Marina Hyde - The UK's Foreign Office diplomatic classifications now number four. They comprise: Europeanist, Arabist, Atlanticist and Piss Artist
Whichever way you
slice it, Boris Johnson’s appointment forces an urgent update of the
traditional Foreign Office diplomatic classifications. They now comprise:
Europeanist, Arabist, Atlanticist and Piss Artist.
The Boris news is not
so much a cabinet appointment as a three-episode comic subplot in Downton
Abbey. It casts the UK as one of those failing theme parks where bad actors
wander round pretending to be from olden times, even though their backdrop is a
stinking food court and signs reading THIS TOILET IS OUT OF ORDER.
According to the
cartographers, the sheer reach of Boris’s insults forms an alternative empire on
which the sun never sets. Boris Johnson would have represented a parodic view
of Britain in 1959. That was the year of release of the lovely movie Carlton-Browne
of the FO, which satirises the misplaced vanity and upper class ineptitude
of the post-imperial Foreign Office. Never mind history repeating itself as
farce. This is a Terry-Thomas farce
repeating itself as history.
Still, we gave the
world all the great games – amirite, Brits? – and this is just the latest one.
The race is now on to come up with the most accurate description of the UK at
this moment in its national journey. I’ll start the ball rolling with
“auto-satirical cardboard deathstar”, but expect other countries to swiftly
come out on top. As they have in all the other games we invented.

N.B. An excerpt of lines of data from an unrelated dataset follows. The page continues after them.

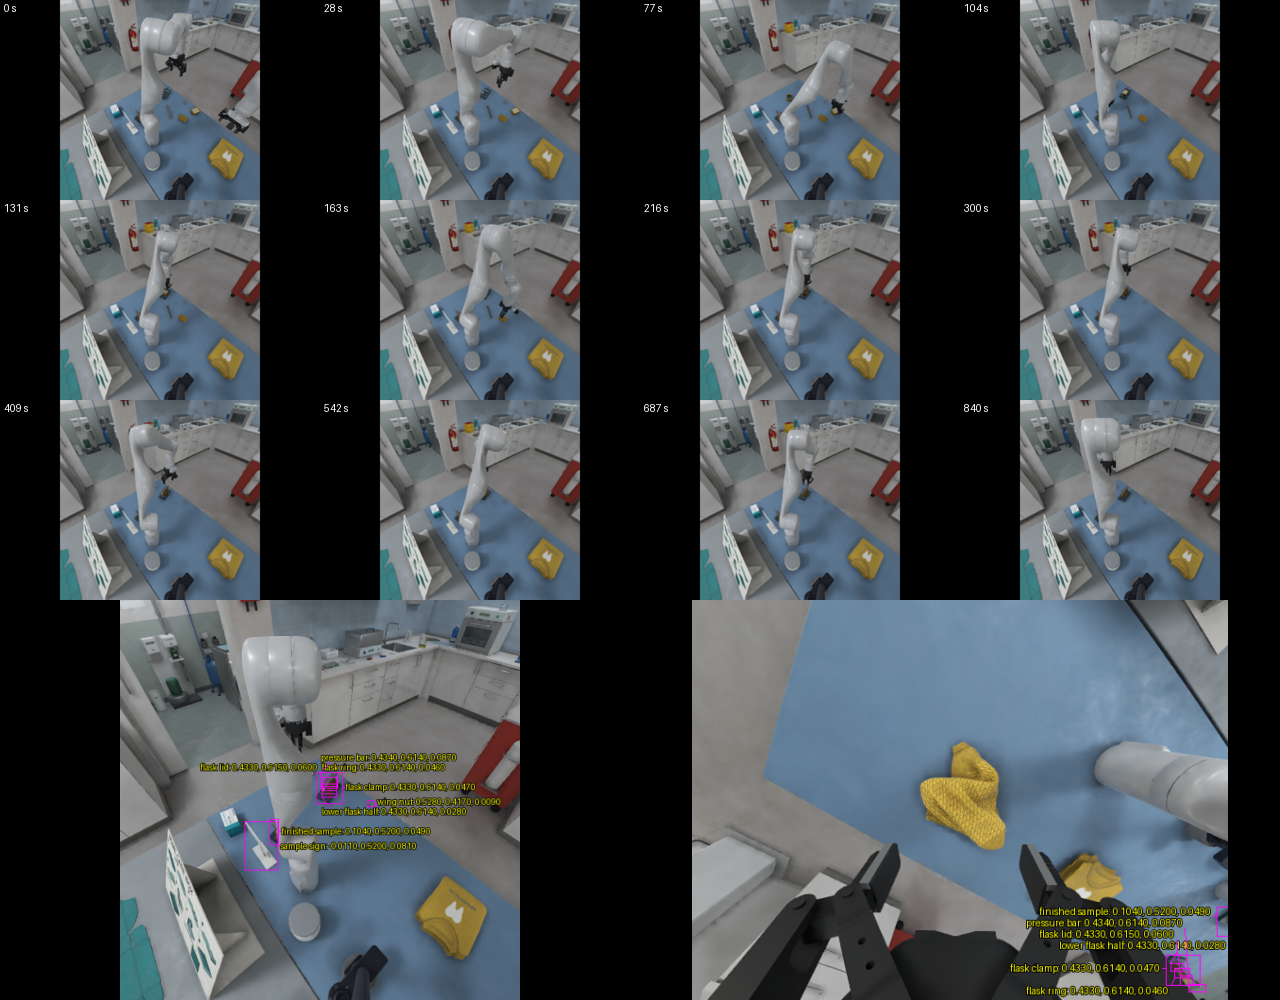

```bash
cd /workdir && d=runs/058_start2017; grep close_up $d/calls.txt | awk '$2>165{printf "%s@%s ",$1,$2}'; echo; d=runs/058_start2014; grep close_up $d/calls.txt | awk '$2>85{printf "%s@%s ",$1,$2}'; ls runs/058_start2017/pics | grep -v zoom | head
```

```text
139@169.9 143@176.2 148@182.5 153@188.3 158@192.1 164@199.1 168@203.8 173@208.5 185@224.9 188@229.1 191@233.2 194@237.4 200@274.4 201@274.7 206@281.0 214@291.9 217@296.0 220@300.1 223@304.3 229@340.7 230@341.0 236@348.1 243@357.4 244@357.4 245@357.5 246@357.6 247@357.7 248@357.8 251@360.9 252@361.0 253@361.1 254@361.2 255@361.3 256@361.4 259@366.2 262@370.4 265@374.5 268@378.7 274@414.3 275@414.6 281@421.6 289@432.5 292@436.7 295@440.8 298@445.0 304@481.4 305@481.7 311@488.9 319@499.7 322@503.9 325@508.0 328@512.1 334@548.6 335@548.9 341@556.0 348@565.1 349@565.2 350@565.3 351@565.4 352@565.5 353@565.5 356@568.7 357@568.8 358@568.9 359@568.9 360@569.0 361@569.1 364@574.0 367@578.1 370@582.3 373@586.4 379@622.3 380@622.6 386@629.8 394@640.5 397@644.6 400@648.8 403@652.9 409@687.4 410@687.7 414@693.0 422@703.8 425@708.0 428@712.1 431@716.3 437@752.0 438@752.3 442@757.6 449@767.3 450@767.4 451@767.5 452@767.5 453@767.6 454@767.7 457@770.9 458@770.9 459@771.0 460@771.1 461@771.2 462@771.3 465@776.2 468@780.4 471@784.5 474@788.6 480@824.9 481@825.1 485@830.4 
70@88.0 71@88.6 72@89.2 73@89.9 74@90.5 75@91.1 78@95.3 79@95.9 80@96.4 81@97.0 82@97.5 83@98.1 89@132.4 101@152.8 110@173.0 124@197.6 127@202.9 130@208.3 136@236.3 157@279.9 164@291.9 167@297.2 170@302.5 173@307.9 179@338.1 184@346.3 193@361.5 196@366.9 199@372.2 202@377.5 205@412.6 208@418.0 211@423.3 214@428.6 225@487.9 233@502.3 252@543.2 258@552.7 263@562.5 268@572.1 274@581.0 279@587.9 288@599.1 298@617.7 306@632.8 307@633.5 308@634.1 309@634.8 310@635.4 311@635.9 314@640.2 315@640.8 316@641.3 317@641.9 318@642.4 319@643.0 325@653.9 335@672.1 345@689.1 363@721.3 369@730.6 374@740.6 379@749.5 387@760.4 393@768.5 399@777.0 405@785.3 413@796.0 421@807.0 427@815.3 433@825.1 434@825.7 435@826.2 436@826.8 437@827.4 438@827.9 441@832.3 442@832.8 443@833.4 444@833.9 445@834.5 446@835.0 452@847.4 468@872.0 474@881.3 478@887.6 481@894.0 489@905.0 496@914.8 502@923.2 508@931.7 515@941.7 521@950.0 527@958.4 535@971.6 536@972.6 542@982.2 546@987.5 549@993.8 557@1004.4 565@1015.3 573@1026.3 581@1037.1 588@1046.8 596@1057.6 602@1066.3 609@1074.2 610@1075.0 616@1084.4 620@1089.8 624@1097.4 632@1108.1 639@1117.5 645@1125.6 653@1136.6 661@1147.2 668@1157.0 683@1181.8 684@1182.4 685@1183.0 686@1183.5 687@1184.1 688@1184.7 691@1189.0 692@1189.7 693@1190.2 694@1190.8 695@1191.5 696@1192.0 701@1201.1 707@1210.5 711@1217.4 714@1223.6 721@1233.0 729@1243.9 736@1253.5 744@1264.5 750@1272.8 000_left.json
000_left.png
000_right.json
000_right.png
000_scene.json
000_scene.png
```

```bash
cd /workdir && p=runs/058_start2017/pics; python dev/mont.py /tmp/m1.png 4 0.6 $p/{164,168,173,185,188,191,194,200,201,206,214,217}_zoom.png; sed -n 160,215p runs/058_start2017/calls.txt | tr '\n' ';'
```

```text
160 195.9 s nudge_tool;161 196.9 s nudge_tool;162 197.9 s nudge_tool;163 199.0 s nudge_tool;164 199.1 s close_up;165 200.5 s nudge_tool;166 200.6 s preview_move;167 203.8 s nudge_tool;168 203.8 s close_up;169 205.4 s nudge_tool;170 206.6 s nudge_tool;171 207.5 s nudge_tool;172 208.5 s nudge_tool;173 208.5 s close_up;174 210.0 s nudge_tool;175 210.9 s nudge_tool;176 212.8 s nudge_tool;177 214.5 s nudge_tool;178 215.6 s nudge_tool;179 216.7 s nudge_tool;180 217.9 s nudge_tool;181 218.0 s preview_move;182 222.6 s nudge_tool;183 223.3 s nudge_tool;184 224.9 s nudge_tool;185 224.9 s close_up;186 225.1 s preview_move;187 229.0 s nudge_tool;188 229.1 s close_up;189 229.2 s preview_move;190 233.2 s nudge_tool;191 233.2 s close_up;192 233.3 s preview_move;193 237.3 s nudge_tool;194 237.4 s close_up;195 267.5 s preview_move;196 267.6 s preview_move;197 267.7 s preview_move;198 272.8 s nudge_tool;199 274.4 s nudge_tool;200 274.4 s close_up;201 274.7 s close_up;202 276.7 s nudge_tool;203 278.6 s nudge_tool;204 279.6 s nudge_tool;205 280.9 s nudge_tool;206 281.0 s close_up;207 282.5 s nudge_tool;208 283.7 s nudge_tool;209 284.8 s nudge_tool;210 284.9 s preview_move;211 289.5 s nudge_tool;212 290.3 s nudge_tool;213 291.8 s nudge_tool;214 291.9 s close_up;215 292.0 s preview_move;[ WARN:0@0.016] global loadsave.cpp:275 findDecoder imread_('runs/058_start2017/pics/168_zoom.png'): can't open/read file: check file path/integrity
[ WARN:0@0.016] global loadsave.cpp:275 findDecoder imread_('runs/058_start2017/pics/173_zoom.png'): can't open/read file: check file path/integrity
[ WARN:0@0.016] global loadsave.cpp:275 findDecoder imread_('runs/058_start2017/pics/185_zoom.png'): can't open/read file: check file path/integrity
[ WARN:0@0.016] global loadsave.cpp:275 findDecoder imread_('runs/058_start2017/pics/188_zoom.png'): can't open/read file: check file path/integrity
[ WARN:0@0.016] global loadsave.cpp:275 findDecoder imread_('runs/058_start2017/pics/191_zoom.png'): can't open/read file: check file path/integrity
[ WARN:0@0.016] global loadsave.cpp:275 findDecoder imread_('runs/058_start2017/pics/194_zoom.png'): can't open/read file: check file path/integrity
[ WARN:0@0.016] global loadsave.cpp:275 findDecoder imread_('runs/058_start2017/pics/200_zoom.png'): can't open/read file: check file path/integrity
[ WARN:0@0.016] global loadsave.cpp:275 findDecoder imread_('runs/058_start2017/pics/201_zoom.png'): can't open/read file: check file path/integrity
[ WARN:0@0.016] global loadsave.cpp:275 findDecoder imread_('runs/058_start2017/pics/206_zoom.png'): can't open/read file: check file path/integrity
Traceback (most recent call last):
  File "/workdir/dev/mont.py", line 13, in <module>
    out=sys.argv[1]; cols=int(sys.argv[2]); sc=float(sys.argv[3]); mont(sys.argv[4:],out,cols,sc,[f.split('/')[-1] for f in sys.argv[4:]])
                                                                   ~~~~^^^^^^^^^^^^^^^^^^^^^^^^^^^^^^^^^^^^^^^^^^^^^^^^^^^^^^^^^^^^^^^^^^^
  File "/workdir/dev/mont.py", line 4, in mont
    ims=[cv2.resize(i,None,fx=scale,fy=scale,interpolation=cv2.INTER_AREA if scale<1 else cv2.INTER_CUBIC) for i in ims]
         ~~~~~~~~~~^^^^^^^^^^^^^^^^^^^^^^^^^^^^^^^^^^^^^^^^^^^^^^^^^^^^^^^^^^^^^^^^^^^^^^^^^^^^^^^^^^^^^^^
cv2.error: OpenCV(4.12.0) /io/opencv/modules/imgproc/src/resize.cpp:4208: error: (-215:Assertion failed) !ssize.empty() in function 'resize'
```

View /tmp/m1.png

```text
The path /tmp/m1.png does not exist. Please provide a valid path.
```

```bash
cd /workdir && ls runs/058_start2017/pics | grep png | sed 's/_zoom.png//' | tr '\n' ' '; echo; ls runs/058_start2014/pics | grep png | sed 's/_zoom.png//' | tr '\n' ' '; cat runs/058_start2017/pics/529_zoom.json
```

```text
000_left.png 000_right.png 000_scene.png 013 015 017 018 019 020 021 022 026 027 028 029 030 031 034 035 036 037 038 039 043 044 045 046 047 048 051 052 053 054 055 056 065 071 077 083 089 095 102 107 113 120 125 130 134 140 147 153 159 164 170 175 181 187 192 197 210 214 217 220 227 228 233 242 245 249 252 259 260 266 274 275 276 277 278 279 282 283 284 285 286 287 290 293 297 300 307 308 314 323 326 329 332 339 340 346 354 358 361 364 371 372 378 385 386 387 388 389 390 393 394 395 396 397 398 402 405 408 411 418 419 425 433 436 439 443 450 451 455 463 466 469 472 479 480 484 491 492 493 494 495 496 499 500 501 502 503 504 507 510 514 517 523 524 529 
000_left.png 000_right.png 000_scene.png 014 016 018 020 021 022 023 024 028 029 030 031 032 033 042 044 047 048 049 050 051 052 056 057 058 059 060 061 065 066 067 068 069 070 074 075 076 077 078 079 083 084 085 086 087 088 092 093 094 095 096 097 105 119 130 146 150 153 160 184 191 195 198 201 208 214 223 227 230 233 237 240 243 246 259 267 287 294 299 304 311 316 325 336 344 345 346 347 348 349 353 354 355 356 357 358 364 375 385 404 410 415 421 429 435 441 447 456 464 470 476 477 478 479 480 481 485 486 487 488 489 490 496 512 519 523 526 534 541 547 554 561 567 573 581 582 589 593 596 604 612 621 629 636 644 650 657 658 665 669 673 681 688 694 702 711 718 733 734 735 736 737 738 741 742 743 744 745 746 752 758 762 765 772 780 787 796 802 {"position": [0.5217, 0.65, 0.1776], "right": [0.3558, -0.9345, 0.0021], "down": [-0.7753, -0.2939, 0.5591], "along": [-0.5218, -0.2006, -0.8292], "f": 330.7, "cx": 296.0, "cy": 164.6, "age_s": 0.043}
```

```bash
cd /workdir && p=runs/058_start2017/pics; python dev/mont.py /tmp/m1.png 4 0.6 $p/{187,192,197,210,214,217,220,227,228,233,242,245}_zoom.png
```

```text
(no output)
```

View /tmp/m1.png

In the meantime, there are so many
questions about the style Johnson will bring to the global stage. Does he refer
to America as “the new world”? Are there any countries he has yet to mug off?
Will he trail future diplomatic incidents in his Telegraph column? Is it going
to be possible for ironists to get him, Putin, and Donald Trump in a photo –
the Yalta conference of extreme narcissism?
... my favourite bit of film
yet to emerge came on Wednesday night, and features the three most senior Foreign Office mandarins welcoming Boris to his new
Whitehall home. Is it CGI? Because I’m watching three men literally ageing
10 years in the process of a single minute’s footage. Here they are at the
door, failing to hide the fact that they’re mentally cancelling their weekend
plans – cancelling weekends, really – and preparing to make calls to 112
countries to offer a variant on “Yes, yes, well I’m sure he didn’t really mean
it. He’s quite a character, you know!”
By the time they’re
leading Johnson up the staircase, they are wearing the silent screams of people
who know a non-medicated solution is now off the table, who now regard the
decades of managed decline in their once-great office as the halcyon years, and
whose diary entries that night will read simply: “Suez on a zipwire”.